Auf Dieter Wedel trifft das nicht zu. Seine Fernseh-Mehrteiler waren Straßenfeger, aber sie waren es zu einer Zeit, als die Konkurrenz nicht sehr groß war. Die privaten Sender waren neu, es wurden Einschaltquoten erreicht, die heute nicht mehr vorstellbar sind. "Der große Bellheim" oder der "Schattenmann" waren erfolgreich, aber dass sie das Fernsehen neu erfanden, darf man bezweifeln. Sie waren gute Unterhaltung, mehr nicht.

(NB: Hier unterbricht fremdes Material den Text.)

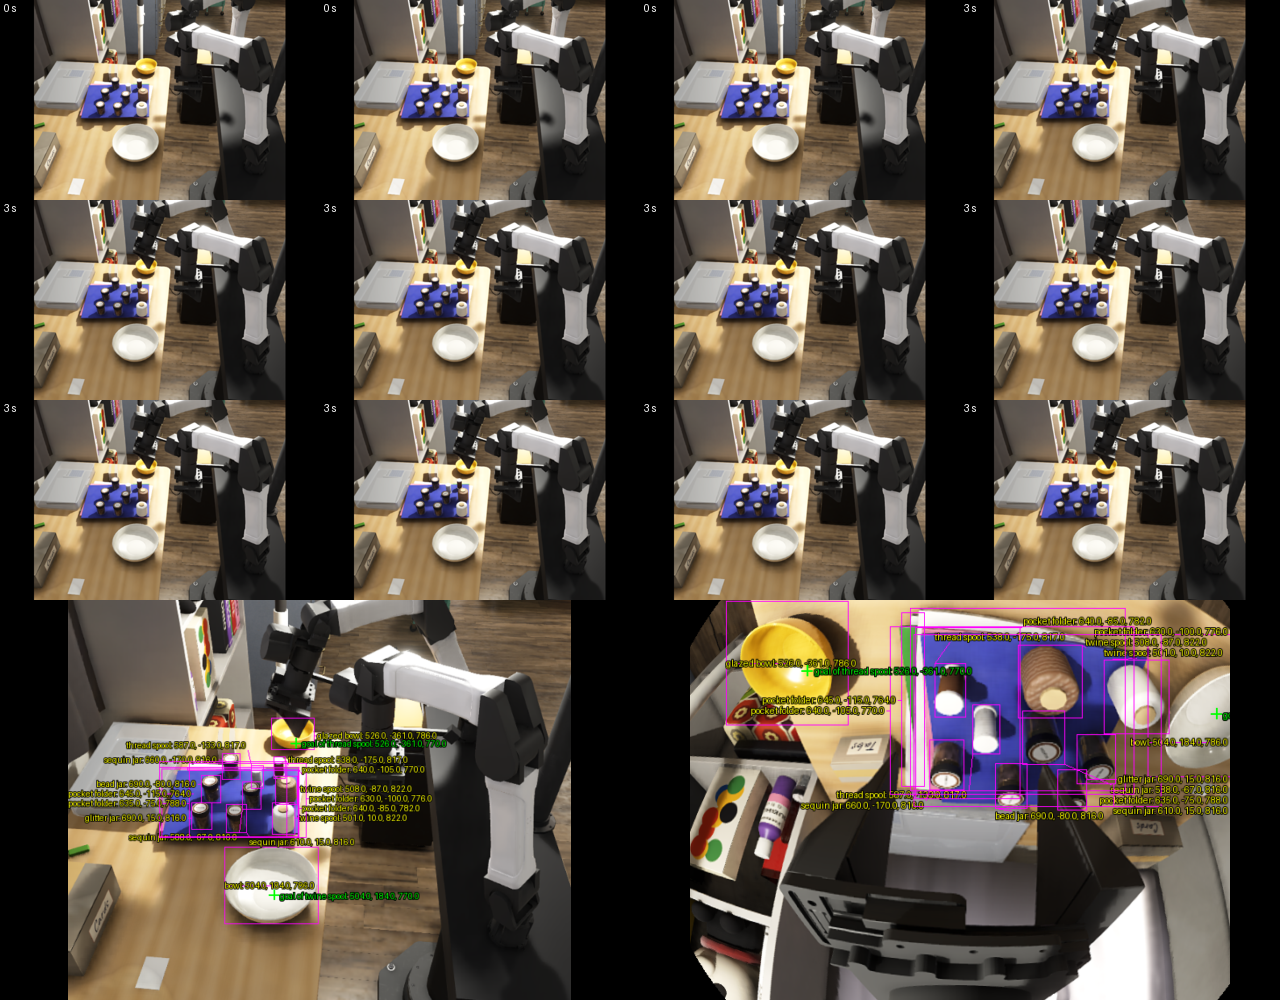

Das ist wichtig, weil es mit der Frage zu tun hat, warum es bei den Sendern so wenig Enthusiasmus gab, Wedel zur Rechenschaft zu ziehen, nicht einmal, als ärztliche Atteste belegten, dass er Schauspielerinnen physisch verletzt haben sollte. Weil die Sender eben nicht funktionierten wie das Hollywood der ersten Stunde, sondern wie ein Herrenklub des Establishments. Homogene Machtstrukturen, in denen die meisten einen ähnlichen Hintergrund haben, führen dazu, dass jemand gedeckt wird, der recht mittelmäßig ist, weil alle Klubmitglieder das so vereinbart haben. Man braucht jedenfalls viel Fantasie, um sich vorzustellen, dass eine Gruppe, in der Frauen sitzen, die genauso viel Macht haben wie die Männer, Vorwürfe der Vergewaltigung und Belästigung einfach wegwischt.